Jakarta, landbank.co.id– Destinasi wisata unggulan Danau Toba, Sumatera Utara (Sumut) terus berbenah agar lebih menarik wisatawan.
Kementerian Pariwisata (Kemenpar) pernah menyebutkan bahwa kawasan Danau Toba merupakan salah satu lanskap alam paling ikonik di Indonesia yang lahir dari letusan vulkano-tektonik besar sekitar 7.400 tahun lalu dan menciptakan kaldera raksasa dengan luas lebih dari 7.000 kilometer persegi (km).
Selain itu, kawasan Danau Toba juga dikenal sebagai rumah bagi keanekaragaman hayati endemik serta tradisi dan budaya Batak yang kaya dan terus hidup di sekitarnya.
Terkait pengembangan destinasi wisata itu Menteri (Menpar) Widiyanti Putri Wardhana menegaskan komitmen pemerintah dalam mempercepat pembangunan Atraksi, Aksesibilitas, dan Amenitas (3A).
Baca juga: Kemenpar Fasilitasi Geopark Kaldera Toba Raih Kembali Green Card UNESCO
Selain itu, kata Menpar Widiyanti, pemerintah juga ingin memastikan sinkronisasi master plan di Destinasi Super Prioritas (DSP) Danau Toba agar pengembangan kawasan berjalan terintegrasi dari hulu hingga hilir.
Dalam kunjungan kerja hari kedua, Jumat 17 April 2026, Menpar Widiyanti mengawali agenda di Pantai Bebas Parapat dan disambut oleh Bupati Simalungun, Anton Achmad Saragih.
Pertemuan tersebut membahas rencana strategis pengembangan fasilitas penunjang guna meningkatkan kualitas pengalaman wisatawan.
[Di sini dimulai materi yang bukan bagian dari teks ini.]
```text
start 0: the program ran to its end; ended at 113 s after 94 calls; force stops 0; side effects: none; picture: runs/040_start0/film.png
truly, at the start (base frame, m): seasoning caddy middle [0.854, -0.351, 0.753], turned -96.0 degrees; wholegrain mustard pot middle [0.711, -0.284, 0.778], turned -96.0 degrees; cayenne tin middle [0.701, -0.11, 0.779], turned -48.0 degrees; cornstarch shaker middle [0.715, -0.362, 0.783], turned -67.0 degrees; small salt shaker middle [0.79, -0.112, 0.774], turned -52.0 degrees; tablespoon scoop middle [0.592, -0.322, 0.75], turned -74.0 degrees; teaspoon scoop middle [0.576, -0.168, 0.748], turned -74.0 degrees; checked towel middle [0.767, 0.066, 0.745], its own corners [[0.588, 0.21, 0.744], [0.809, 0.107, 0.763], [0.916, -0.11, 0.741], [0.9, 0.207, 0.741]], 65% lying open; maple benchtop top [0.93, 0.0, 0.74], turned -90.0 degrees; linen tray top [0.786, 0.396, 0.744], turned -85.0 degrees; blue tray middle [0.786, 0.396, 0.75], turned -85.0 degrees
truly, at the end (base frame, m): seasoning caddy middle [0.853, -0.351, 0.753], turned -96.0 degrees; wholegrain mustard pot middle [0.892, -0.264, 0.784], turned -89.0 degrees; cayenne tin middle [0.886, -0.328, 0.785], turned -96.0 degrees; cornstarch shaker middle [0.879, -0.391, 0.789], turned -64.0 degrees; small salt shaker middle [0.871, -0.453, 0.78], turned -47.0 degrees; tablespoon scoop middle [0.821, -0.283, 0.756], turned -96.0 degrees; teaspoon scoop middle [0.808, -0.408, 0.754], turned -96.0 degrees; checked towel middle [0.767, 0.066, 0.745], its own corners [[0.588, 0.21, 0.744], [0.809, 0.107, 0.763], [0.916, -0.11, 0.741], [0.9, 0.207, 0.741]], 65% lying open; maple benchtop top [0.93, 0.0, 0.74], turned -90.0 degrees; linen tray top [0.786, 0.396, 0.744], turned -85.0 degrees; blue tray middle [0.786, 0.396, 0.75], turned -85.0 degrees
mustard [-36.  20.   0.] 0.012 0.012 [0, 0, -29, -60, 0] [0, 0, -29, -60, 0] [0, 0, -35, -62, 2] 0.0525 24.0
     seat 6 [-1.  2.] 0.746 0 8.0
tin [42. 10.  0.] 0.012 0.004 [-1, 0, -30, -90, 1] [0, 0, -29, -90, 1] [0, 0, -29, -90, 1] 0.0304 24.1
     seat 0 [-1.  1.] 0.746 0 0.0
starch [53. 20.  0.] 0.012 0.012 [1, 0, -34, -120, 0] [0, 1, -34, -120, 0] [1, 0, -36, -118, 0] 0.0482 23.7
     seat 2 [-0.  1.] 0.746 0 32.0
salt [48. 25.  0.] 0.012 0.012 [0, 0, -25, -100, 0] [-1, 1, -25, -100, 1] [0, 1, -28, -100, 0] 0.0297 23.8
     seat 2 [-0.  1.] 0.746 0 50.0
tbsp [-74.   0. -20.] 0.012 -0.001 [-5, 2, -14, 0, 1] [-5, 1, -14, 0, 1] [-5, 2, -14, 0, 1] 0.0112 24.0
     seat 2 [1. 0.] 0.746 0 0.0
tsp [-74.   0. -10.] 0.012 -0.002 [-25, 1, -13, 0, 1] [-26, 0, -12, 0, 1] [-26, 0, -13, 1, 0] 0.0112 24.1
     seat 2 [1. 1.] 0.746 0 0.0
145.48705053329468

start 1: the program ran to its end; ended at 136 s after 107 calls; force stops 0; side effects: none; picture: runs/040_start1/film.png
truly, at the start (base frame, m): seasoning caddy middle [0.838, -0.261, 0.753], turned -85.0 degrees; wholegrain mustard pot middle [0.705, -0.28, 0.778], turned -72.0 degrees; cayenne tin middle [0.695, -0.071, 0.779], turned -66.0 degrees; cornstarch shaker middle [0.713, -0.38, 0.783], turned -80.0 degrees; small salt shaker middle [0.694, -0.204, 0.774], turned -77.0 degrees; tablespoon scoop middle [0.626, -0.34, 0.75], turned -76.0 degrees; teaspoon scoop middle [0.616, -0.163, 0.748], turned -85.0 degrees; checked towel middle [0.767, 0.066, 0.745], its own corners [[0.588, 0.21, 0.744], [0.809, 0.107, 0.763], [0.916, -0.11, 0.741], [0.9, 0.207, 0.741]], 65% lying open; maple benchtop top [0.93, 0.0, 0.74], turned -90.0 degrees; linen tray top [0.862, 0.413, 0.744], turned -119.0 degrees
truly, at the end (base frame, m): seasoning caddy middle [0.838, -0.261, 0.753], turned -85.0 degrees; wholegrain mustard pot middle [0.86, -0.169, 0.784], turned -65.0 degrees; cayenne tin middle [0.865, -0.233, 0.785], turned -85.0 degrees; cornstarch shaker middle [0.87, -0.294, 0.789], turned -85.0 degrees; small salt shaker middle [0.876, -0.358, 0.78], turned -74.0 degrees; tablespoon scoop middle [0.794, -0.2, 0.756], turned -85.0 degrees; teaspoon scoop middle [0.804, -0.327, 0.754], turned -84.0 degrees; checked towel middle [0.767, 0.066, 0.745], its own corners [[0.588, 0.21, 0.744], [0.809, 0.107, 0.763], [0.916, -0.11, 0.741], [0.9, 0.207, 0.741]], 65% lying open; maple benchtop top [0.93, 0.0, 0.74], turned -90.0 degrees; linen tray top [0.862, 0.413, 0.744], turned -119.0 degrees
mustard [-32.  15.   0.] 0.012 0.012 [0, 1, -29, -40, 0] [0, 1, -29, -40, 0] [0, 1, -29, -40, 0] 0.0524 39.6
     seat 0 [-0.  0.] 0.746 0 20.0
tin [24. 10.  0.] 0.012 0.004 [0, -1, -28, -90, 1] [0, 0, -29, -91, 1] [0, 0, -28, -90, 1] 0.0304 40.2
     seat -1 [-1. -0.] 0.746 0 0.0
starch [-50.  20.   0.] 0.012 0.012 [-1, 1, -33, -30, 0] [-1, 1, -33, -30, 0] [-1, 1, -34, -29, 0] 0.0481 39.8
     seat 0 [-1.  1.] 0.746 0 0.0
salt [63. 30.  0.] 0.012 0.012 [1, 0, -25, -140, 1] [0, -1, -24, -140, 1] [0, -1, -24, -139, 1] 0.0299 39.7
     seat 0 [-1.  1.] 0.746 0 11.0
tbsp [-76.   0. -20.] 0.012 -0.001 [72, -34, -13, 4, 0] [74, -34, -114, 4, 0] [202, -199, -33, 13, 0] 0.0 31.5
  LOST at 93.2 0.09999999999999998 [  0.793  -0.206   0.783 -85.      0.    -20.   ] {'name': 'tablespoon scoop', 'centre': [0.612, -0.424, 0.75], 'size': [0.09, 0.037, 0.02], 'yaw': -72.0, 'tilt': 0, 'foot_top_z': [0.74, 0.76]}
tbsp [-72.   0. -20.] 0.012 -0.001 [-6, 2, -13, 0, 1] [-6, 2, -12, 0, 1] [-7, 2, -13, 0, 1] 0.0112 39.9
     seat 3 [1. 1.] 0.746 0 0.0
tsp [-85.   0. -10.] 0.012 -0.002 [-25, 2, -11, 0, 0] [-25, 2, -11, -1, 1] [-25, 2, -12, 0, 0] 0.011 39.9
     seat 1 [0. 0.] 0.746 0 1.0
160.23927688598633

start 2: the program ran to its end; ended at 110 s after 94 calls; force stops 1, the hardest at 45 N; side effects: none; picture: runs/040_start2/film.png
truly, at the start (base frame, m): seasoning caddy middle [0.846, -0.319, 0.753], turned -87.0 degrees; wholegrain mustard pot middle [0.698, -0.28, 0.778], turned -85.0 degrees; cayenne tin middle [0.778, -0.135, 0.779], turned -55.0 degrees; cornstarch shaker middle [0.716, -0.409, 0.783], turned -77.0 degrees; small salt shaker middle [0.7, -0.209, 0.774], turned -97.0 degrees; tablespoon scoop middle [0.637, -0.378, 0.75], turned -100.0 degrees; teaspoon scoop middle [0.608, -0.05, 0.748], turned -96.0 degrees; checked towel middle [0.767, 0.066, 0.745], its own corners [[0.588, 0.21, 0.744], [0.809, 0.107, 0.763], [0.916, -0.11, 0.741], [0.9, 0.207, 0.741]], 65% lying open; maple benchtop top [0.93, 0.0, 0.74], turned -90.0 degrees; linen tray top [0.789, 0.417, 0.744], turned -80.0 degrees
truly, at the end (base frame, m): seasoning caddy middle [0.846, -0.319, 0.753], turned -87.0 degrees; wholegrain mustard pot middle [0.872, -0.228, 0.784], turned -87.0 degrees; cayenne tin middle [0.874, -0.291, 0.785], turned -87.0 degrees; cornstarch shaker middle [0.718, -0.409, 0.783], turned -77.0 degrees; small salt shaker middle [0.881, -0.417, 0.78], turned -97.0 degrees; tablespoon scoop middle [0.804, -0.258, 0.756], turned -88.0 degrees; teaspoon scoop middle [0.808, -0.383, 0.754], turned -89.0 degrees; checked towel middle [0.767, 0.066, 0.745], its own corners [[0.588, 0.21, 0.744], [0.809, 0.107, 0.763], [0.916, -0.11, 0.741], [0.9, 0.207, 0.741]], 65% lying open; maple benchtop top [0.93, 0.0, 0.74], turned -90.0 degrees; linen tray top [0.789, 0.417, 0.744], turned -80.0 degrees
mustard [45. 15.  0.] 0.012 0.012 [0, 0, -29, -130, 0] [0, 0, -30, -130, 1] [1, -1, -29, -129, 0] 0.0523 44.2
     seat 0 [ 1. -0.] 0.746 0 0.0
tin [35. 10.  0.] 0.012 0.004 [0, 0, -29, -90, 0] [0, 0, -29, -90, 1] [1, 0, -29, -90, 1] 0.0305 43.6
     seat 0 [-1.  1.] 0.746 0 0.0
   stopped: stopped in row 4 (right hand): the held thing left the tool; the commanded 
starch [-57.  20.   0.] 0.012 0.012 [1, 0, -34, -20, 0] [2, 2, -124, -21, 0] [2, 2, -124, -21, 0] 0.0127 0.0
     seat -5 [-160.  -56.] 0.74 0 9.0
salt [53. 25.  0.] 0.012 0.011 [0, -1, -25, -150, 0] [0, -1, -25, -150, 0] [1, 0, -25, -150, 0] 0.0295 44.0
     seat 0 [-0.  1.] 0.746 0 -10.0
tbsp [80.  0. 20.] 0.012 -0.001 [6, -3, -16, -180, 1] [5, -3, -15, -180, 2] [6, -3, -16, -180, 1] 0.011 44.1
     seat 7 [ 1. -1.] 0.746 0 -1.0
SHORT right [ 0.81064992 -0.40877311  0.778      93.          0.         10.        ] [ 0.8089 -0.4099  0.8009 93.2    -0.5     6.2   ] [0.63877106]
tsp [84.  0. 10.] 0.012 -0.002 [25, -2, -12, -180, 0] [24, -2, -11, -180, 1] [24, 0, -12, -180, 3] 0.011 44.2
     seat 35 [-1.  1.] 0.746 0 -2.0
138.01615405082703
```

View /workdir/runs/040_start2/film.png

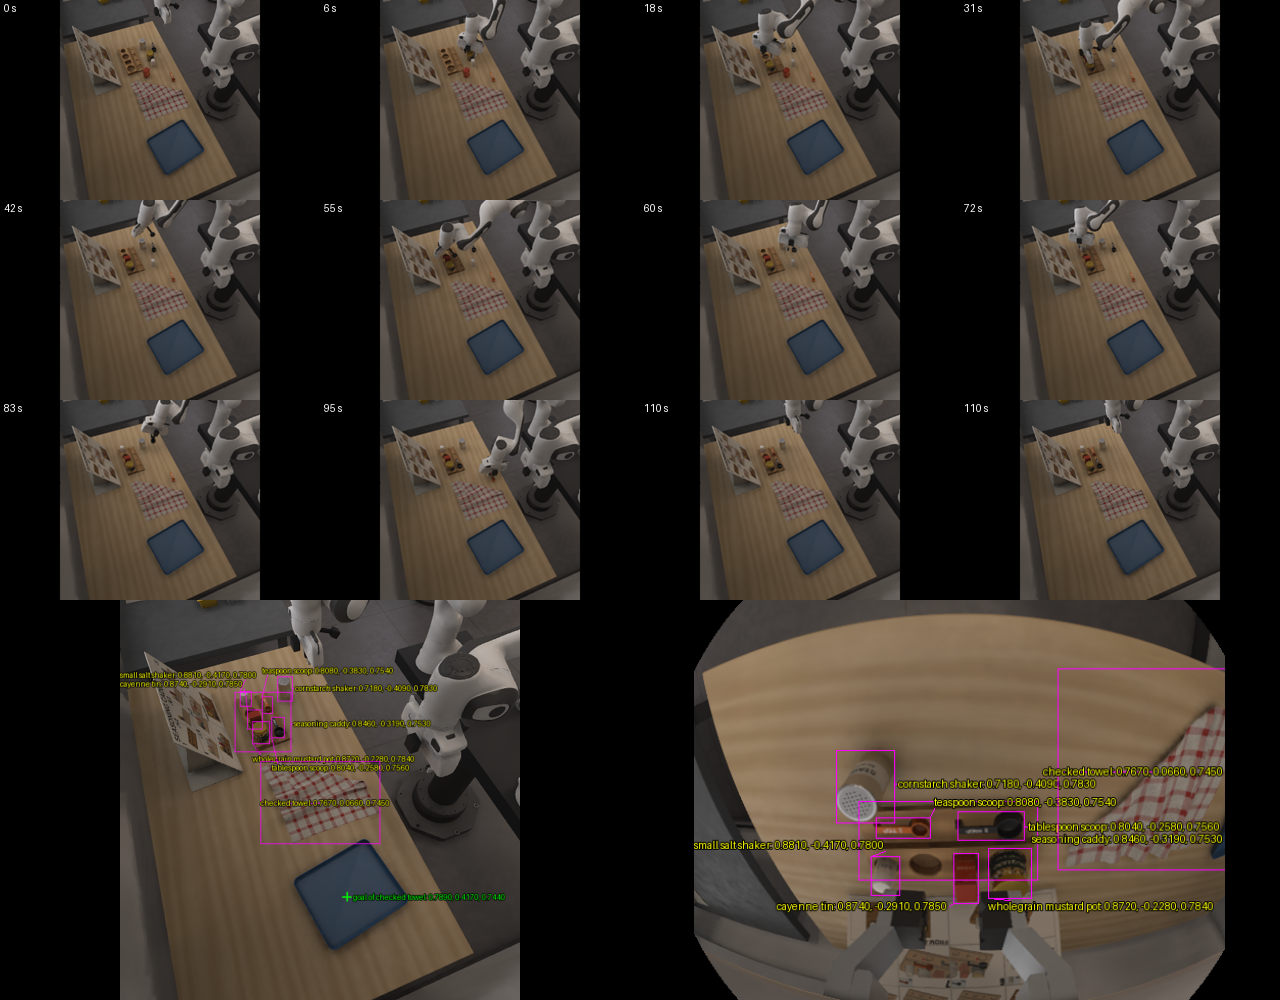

“Kami membahas rencana pengembangan atraksi baru yang dirancang untuk memberikan pengalaman yang lebih menarik bagi wisatawan di kawasan pesisir Danau Toba,” kata Menpar Widiyanti dikutip Minggu 19 April 2026.
Agenda dilanjutkan dengan memimpin rapat koordinasi bersama Badan Pelaksana Otorita Danau Toba (BPODT).
Baca juga: Begini Eloknya Pantai Bulbul Balige
Rapat difokuskan pada evaluasi dan sinkronisasi program kerja lintas sektor, guna memastikan seluruh pengembangan di kawasan Danau Toba berjalan dalam satu visi besar yang terpadu.
Selanjutnya, Menpar Widiyanti meninjau panorama Danau Toba dari Bukit Singgolom. Dalam kesempatan tersebut, ia berdiskusi bersama Bupati Danau Toba Effendi Sintong Panangian Napitupulu, serta Deputi Pengembangan Destinasi dan Infrastruktur Kementerian Pariwisata Hariyanto.